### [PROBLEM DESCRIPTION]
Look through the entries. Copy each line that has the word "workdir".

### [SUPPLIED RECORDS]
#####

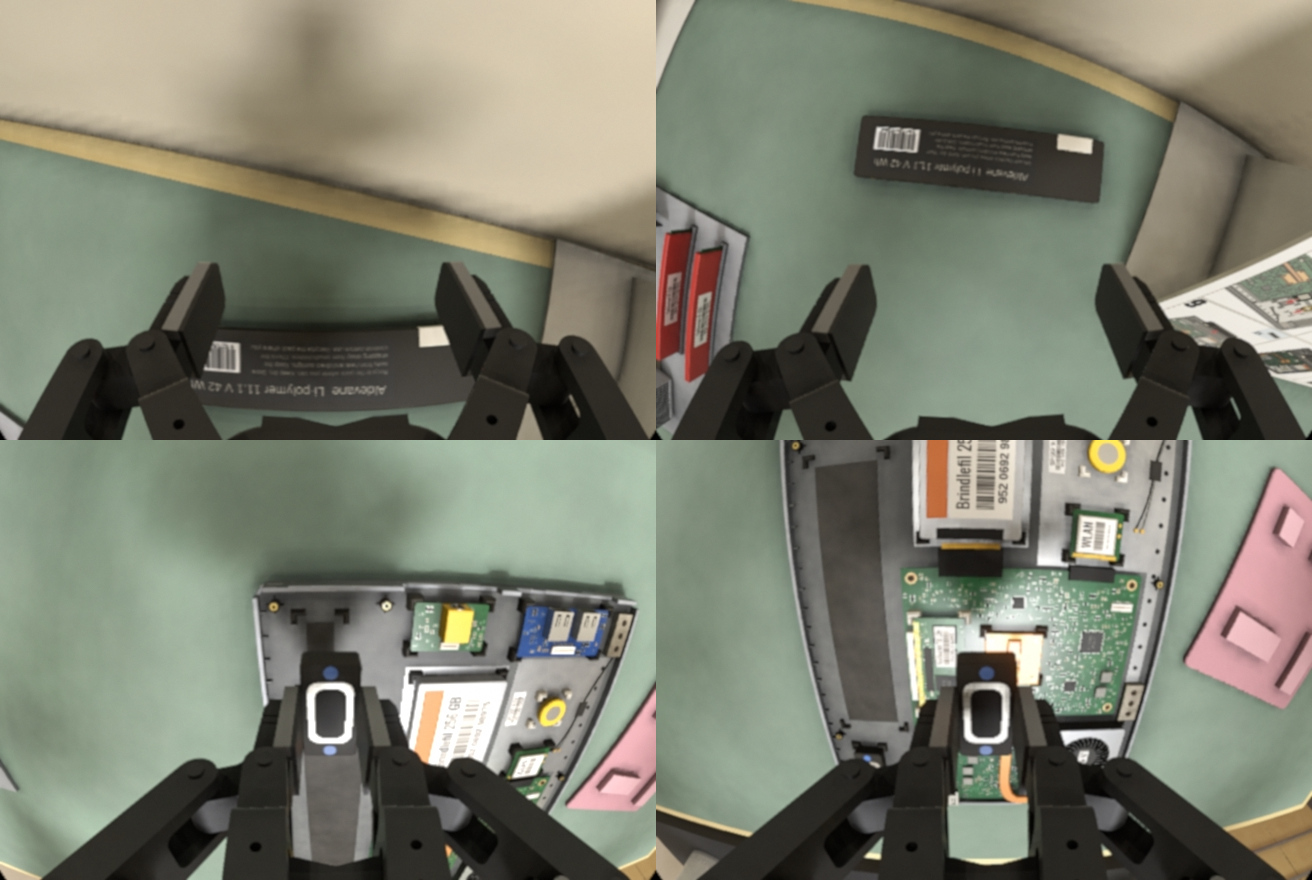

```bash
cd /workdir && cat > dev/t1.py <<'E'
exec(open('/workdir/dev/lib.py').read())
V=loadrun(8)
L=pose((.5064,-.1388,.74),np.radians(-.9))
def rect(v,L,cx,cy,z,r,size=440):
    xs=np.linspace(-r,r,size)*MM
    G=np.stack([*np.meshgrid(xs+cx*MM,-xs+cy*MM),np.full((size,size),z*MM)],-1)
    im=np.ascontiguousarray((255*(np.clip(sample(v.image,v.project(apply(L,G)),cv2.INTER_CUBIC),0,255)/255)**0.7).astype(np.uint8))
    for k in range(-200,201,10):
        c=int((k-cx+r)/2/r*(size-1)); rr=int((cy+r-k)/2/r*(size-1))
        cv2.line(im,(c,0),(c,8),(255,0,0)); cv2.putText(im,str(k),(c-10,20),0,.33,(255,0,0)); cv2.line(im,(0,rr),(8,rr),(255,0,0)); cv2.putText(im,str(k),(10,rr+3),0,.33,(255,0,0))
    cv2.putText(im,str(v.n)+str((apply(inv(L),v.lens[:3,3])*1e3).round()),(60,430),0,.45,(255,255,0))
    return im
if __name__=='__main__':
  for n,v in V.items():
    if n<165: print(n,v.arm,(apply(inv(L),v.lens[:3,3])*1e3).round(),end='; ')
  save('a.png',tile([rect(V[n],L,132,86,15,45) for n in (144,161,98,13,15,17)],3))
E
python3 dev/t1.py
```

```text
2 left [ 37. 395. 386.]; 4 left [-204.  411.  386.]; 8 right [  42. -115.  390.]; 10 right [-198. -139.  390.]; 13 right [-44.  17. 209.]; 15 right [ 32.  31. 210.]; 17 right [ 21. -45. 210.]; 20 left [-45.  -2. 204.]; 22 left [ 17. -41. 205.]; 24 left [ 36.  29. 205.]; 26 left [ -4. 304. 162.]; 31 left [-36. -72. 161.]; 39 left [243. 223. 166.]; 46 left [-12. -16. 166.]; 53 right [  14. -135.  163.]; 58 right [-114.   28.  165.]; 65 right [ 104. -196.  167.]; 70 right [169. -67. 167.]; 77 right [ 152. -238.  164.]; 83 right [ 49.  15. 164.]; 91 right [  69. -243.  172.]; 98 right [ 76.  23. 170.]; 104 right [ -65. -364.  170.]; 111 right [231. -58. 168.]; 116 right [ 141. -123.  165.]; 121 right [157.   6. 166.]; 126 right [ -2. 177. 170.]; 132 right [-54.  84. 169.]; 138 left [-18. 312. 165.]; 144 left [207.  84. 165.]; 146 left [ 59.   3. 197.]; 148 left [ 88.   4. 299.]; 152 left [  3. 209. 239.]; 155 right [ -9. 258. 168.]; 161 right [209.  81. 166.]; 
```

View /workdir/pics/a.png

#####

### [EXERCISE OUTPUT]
cd /workdir && cat > dev/t1.py <<'E'
exec(open('/workdir/dev/lib.py').read())
View /workdir/pics/a.png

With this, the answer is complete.